We focus on learning more and more about the potentials and limitations of the freedom we have in the present moment because that is the area of awareness where the opening to ultimate freedom will be found. Now, ultimate freedom is not the same as freedom of choice. It’s a freedom from suffering that’s totally unconditioned, totally beyond space and time, and so has nothing to do with questions of control or no control. It’s just there. But you can find it only by exploring what freedom you have to act skillfully.
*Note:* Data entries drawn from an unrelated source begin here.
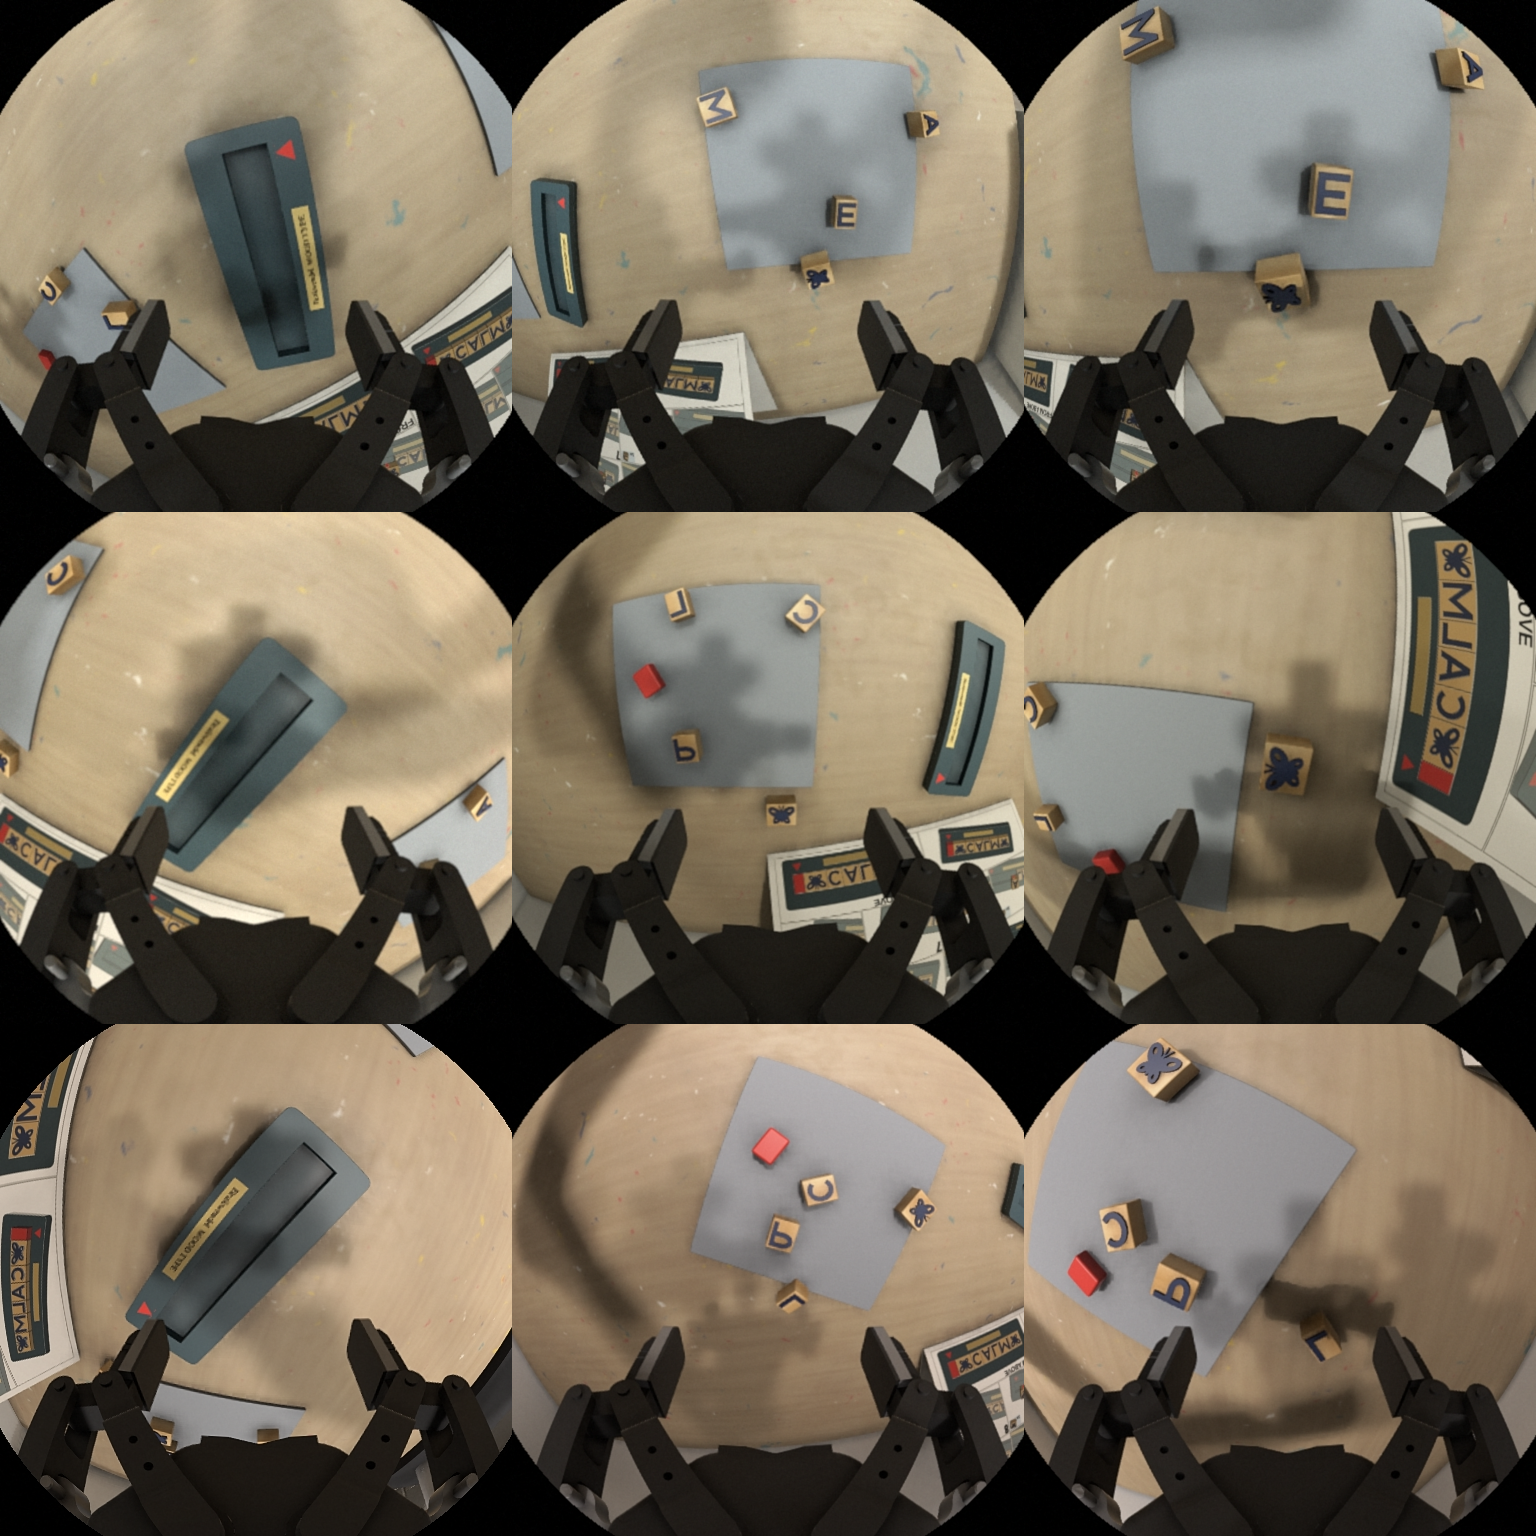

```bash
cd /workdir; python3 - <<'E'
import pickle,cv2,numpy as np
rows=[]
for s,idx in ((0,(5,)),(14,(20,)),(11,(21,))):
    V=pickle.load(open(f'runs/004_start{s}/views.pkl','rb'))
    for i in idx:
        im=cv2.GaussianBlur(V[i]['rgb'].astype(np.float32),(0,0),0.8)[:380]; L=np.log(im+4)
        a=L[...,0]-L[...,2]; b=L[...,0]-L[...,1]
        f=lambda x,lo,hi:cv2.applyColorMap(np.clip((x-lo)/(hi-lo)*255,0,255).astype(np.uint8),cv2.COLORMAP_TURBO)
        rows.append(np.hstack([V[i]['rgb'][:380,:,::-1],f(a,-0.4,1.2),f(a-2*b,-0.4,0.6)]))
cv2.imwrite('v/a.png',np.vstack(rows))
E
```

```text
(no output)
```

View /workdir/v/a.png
This is why the Buddha doesn’t encourage thoughts about essential nature: about what you are or aren’t, and whether that’s good or bad. He’s more interested in having you see the level of freedom you can exercise around your choices in the present moment. In other words, he’s not interested in having you speculate about what the self is or isn’t; he’s interested instead in having you watch how you define yourself with each action in the present. That’s because the line between self and not-self is determined by what you can and cannot control. The more precisely you see that line, the closer you are to finding the true freedom where questions of control or no control no longer matter.

This is another reason why the Buddha has us develop mindfulness and concentration together, because you need both of these strengths acting together to observe the action of creating a sense of self or not-self around that line between control and non-control. Mindfulness is what keeps remembering where to stay focused and what to keep doing: to abandon what’s unskillful and to develop what’s skillful [§22]. Concentration is what maintains the steadiness of your gaze.

So it’s only through clinging to the practice of the path that you can find the line between control and non-control, and can observe it closely. It’s only through healthy clinging that you reach the point where you can really let go and be free.

It’s as if you’re a bird in a cage. One wall of the cage is a door. If you cling to the other walls, you stay stuck in the cage. But if you cling to the door, then when the door is open, you can fly away.

In the same way, you cling to the path. When the path comes together, it leads to the opening where you gain freedom. The door swings open and you’re free to fly wherever you want. In the words of the Dhammapada, when you’ve reached that point, your path—like that of birds through space—can’t be traced [§23]. You’re so free that you leave no footprints in the sky.